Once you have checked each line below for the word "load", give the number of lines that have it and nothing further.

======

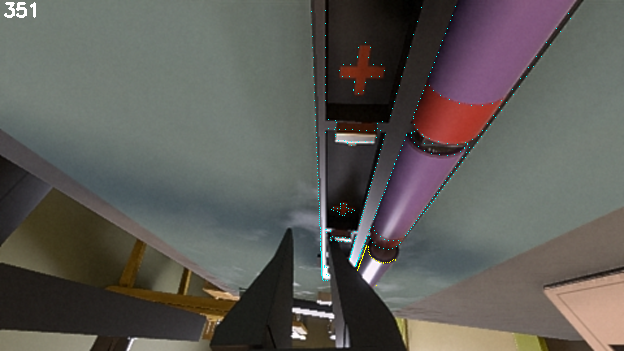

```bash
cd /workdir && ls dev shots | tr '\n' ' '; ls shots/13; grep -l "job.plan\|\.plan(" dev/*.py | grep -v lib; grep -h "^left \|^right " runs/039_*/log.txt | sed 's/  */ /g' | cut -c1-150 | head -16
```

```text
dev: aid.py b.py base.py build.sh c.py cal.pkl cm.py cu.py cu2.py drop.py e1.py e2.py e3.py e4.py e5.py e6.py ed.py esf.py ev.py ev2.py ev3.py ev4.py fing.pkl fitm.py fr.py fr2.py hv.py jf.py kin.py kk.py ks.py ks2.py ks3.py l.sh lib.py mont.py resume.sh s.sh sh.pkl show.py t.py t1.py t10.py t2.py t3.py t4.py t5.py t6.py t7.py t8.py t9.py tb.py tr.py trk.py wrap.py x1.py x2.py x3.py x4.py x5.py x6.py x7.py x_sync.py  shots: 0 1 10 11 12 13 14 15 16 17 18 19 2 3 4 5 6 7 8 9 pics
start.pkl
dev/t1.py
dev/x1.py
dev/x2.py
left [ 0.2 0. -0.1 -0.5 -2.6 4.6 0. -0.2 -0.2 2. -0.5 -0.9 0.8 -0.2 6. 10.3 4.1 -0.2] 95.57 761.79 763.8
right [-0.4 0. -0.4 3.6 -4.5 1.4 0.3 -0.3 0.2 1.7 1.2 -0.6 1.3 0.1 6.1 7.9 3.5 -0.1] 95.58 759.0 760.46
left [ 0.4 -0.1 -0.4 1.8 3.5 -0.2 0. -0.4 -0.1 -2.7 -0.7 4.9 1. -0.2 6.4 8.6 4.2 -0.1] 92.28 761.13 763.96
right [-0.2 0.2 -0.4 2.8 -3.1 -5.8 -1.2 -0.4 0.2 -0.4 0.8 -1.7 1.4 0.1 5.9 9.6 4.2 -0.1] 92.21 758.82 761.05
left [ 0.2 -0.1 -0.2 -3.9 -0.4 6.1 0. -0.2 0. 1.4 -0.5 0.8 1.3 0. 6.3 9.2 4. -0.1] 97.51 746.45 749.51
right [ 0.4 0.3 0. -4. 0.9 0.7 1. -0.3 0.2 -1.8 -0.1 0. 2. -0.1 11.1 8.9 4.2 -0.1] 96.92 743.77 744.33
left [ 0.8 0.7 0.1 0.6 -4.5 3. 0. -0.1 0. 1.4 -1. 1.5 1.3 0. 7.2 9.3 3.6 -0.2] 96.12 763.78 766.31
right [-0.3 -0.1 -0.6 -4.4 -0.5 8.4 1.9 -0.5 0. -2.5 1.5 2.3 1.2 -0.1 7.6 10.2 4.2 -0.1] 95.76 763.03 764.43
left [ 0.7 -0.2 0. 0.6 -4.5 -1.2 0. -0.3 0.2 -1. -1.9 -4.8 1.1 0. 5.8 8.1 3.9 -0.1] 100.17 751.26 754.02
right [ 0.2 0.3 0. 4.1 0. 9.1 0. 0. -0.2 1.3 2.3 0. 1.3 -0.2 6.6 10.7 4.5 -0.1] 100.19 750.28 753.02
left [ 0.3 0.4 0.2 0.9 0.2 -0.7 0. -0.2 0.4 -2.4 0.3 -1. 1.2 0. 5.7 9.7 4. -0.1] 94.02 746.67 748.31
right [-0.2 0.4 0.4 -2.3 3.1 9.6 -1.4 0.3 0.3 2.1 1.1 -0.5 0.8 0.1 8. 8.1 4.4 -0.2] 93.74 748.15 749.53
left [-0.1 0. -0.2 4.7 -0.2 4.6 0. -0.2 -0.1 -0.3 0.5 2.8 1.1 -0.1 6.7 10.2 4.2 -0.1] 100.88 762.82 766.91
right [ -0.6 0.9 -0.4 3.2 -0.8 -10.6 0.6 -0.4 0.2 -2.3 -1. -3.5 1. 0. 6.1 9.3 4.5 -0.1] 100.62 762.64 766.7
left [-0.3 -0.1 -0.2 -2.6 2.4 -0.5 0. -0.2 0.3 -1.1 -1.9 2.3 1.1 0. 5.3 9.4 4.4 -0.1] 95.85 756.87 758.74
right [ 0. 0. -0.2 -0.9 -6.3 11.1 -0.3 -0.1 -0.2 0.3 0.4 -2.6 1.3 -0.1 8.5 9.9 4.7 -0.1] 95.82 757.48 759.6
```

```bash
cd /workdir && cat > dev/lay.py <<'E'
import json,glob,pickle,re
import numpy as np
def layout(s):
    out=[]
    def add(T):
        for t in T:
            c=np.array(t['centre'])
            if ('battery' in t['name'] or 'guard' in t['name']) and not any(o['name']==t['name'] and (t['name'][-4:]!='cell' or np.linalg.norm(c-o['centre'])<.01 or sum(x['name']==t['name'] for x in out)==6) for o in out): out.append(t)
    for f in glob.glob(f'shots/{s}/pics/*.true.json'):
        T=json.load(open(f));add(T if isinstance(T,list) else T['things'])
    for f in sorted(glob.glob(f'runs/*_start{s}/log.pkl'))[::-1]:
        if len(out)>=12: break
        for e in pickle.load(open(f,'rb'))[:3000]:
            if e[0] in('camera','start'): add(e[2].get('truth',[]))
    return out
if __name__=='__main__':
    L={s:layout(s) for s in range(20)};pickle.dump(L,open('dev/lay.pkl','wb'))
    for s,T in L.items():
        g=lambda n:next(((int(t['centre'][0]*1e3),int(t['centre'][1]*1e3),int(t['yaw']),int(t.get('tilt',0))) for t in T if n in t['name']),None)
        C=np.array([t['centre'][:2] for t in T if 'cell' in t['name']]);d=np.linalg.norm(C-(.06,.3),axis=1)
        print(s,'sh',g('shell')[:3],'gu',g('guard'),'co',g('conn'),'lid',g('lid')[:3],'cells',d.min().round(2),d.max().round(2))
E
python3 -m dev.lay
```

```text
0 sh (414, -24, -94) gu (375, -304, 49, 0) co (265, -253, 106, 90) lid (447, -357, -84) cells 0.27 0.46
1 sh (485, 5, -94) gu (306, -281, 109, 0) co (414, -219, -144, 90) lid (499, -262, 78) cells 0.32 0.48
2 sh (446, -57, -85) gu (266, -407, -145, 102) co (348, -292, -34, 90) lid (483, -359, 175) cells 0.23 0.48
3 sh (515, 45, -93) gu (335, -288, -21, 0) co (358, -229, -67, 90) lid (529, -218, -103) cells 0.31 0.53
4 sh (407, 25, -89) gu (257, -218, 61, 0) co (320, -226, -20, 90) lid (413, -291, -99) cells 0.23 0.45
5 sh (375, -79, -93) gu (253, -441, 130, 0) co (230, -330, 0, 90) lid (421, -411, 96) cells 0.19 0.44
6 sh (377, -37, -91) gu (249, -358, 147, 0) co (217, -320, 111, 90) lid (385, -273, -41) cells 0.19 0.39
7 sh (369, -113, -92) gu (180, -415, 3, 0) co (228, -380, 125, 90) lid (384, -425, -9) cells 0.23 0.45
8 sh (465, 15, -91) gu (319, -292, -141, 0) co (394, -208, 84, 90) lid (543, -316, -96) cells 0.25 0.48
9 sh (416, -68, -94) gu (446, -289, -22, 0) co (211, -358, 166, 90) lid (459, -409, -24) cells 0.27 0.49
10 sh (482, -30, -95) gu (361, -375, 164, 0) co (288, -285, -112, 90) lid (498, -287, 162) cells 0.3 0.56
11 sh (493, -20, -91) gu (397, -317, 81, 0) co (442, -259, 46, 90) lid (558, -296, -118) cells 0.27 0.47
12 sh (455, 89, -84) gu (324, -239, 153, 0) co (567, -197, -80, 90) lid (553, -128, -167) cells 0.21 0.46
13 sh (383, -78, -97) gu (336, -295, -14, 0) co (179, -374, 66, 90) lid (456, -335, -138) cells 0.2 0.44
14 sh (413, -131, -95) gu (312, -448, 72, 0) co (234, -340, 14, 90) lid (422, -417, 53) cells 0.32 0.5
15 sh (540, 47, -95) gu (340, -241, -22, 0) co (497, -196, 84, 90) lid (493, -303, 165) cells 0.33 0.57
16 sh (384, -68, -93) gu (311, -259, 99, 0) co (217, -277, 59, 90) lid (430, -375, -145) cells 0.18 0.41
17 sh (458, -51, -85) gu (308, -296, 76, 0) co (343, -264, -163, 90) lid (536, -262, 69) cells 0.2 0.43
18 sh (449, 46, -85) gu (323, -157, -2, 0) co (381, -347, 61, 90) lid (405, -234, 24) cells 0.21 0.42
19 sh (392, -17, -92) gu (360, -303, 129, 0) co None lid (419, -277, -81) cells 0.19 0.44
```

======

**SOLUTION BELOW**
2